I panicked because I was sure those mental health evaluations had missed something in my makeup that would cause me to go nuts the first time I had to turn down a bowl of pasta.  I panicked because I had spent 30 years in Barrow away from fast food restaurants and had way too much catching up to do before I’d be ready to say goodbye to them. 

But mostly I panicked because I was about to profoundly change my life and my past history seemed to indicate that this was not something I did well. And if I did have to do it, I needed food by my side to see me through. All of which contradicted the point of the surgery I was about to have. Now that gastric bypass surgery can be done laproscopically – four or five little incisions instead of one big one – the surgery itself is not as big a deal as the lead up to it and the change of life required after it.  For the first week post surgery, I was allowed only broth and Jello. Imagine getting on a scale a few days after surgery and finding out you’ve gained weight on this lovely diet.  It’s like every obese person’s worse nightmare come true.

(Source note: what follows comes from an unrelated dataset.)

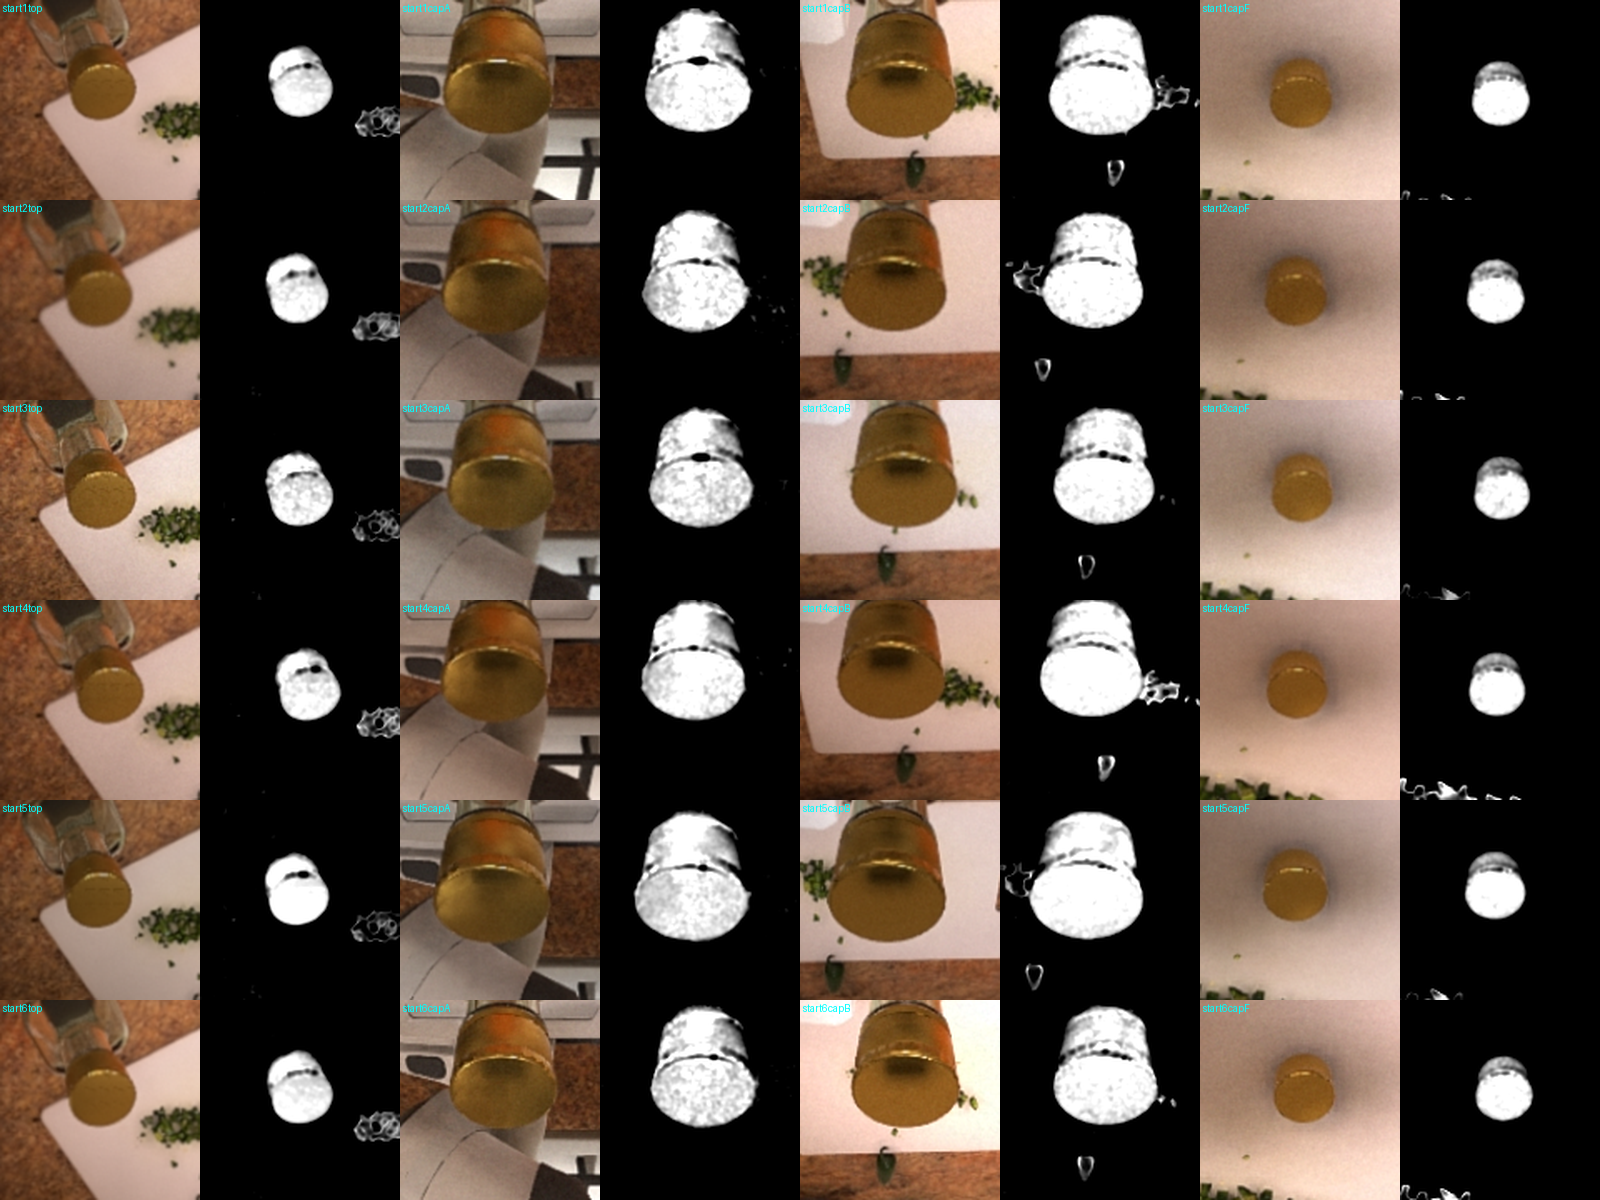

After I finished sobbing so loudly I couldn’t hear the nurse over the noise I was making, she explained to me that I was retaining fluid from the IVs I’d had and that once that was gone, I’d see my weight start to go down. She was right. But that sure didn’t make the week go any quicker.

And now I find myself on the losing end of the surgery and I’ve discovered that life isn’t as bad as I thought it would be.  Sure there are those times where I hit a plateau and stop losing weight. I still find myself getting quietly hysterical when that happens despite all the reassurances that it is normal and the weight loss with eventually resume.

The best part of this whole experience has been that I am losing weight without feeling deprived. I go to restaurants and order what I want. I just eat very little of it and then I’m full. So I don’t spend the better part of the meal wistfully glancing at my dining companions’ meals and thinking that it’s not fair that I can’t eat what they’re eating. I’m too stuffed to care.  And without that sense of deprivation, there is little incentive to not stick with the program.

I’ve now lost about half the weight I want to lose. I go to Curves and am actually developing muscles in the roll of fat that still constitutes much of my abdomen. I can bend, walk and bike ride without getting breathless after the first five minutes. I can even carry groceries up two flights of stairs without having to sit down in between flights.  This may not sound like much but for someone like me who was not only overweight but sick because of it, it’s like winning the Miss America title, the Miss Universe title and getting accepted into MENSA all at once.

Is there a down side? Before the surgery, I used to complain that I was on so many drugs I didn’t know what was me talking and what was the drugs talking when I’d get angry over something.  I was off almost all those drugs thanks to the surgery when I had an encounter with a company that annoyed the heck out of me.  I called their main office and told everyone who would pick up the phone what I thought of them and their services.

It was about then that I figured out that since I couldn’t blame all my bitchiness on the drugs anymore, it must just be me.  So far, that’s the worse of the downside.